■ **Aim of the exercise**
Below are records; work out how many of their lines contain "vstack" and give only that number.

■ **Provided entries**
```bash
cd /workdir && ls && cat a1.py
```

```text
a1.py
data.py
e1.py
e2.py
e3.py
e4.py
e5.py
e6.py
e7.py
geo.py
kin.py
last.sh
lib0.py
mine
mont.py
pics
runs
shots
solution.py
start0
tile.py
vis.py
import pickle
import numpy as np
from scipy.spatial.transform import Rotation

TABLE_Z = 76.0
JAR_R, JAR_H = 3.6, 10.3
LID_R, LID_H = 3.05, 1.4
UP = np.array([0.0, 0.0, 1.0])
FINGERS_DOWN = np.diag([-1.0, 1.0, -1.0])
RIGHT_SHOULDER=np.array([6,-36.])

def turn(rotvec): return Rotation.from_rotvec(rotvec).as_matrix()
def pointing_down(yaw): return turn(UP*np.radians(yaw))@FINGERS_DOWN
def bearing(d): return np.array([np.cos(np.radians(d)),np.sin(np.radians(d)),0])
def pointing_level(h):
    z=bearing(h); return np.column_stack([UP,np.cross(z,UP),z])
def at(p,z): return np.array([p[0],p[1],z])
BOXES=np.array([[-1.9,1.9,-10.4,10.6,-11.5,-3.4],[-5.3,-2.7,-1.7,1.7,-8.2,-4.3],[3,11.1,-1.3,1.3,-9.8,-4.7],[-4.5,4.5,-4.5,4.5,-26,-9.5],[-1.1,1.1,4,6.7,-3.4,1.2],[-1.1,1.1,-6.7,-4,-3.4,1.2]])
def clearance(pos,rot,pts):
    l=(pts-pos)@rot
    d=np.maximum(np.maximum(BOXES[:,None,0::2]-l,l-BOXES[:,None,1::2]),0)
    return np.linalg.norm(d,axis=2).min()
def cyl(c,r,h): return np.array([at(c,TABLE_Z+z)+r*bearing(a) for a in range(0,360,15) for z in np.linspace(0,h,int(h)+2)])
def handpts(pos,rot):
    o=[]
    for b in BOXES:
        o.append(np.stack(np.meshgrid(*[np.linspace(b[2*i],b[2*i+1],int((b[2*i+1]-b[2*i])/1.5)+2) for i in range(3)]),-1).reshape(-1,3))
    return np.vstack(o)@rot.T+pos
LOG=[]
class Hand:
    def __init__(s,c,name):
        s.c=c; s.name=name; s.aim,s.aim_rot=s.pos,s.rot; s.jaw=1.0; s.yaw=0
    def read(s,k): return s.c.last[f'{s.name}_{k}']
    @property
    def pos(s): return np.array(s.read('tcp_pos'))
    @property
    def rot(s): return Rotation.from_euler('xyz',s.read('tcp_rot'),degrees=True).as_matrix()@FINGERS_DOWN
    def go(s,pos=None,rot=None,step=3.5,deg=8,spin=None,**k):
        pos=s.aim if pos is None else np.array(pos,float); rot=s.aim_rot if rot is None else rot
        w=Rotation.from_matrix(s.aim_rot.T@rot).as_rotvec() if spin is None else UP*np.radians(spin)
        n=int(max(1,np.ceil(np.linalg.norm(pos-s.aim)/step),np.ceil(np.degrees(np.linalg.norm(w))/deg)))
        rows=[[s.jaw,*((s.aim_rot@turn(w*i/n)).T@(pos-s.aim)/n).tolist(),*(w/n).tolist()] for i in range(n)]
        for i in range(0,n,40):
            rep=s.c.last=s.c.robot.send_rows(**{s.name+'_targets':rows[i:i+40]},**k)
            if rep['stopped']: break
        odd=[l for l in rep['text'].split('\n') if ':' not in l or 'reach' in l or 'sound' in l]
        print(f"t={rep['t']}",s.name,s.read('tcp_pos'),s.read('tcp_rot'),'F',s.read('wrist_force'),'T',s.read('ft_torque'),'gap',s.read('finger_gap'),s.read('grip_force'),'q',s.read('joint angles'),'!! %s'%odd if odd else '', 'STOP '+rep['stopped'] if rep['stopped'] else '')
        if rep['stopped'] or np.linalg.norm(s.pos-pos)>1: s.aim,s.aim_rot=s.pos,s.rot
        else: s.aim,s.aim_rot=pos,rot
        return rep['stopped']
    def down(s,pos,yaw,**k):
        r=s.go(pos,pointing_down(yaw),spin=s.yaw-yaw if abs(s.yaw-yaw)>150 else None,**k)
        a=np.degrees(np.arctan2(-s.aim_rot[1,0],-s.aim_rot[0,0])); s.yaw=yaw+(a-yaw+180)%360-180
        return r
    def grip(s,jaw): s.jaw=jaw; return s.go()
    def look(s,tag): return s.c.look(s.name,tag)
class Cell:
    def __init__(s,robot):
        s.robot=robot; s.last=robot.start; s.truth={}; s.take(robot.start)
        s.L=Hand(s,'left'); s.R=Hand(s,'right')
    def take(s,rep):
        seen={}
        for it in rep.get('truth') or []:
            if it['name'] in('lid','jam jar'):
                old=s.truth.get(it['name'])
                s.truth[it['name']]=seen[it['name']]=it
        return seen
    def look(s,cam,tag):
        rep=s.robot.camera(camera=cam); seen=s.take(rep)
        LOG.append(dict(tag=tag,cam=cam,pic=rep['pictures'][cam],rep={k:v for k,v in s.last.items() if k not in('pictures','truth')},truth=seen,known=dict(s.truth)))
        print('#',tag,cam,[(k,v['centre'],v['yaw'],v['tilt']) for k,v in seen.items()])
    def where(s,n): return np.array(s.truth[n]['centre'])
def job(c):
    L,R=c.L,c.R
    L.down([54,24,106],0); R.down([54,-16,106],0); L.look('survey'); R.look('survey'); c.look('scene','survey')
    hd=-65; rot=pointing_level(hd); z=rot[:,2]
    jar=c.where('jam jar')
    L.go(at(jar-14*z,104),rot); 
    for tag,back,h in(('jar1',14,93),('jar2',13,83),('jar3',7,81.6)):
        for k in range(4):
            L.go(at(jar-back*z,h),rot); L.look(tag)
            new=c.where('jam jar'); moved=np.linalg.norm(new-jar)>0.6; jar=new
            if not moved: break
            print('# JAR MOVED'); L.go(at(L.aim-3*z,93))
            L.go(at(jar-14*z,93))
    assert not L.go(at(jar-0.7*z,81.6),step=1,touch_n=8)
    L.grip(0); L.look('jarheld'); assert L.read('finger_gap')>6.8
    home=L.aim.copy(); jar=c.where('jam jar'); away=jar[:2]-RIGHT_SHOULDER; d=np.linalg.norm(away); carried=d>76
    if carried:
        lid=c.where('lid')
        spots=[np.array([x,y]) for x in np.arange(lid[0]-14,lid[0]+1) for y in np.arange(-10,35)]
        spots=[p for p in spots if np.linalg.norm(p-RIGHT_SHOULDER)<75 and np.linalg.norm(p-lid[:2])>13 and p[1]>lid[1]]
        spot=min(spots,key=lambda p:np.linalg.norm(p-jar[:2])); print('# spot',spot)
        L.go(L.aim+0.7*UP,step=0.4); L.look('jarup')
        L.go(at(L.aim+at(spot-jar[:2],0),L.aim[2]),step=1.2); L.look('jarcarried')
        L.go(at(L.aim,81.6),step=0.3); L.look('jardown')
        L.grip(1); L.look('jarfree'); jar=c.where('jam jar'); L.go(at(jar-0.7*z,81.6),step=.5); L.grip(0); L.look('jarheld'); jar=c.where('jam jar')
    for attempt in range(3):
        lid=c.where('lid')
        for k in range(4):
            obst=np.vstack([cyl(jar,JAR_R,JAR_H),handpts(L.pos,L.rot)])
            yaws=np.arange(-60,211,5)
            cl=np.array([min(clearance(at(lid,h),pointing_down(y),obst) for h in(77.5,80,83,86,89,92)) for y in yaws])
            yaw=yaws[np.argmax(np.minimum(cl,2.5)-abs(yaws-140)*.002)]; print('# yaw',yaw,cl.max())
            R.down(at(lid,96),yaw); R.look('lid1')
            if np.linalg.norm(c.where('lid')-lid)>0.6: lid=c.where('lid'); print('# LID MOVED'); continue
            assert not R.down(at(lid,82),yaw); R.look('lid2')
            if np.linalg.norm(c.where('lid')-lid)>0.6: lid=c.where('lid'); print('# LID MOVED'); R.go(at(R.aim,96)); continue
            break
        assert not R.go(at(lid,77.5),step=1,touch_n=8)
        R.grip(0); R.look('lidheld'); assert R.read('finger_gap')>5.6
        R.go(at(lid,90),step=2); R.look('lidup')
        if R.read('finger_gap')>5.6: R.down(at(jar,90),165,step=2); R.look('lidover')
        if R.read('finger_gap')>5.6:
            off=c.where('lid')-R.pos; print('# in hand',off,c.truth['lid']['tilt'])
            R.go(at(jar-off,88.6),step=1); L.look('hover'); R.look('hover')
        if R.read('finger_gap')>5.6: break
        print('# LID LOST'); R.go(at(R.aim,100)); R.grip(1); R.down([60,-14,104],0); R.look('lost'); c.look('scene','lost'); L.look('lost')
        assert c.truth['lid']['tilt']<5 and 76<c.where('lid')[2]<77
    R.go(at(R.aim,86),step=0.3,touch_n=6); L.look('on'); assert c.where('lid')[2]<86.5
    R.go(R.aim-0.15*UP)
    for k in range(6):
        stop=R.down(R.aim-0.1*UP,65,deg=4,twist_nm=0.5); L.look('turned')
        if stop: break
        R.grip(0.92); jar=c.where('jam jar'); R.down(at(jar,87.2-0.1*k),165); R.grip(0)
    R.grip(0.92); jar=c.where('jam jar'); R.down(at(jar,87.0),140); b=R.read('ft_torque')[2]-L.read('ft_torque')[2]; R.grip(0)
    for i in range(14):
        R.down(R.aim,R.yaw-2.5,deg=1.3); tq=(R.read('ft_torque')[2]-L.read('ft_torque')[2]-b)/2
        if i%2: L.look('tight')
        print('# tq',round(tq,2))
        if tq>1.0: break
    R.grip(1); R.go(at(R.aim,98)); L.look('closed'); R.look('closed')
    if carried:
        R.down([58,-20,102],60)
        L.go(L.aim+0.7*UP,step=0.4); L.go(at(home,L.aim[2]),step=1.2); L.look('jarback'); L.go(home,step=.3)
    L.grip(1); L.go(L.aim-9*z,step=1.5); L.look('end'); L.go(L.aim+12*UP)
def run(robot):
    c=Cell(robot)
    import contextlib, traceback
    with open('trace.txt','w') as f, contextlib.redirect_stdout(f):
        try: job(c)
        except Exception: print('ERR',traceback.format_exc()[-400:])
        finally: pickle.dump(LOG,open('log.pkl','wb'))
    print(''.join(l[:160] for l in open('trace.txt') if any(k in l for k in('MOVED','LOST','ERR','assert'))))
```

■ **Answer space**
2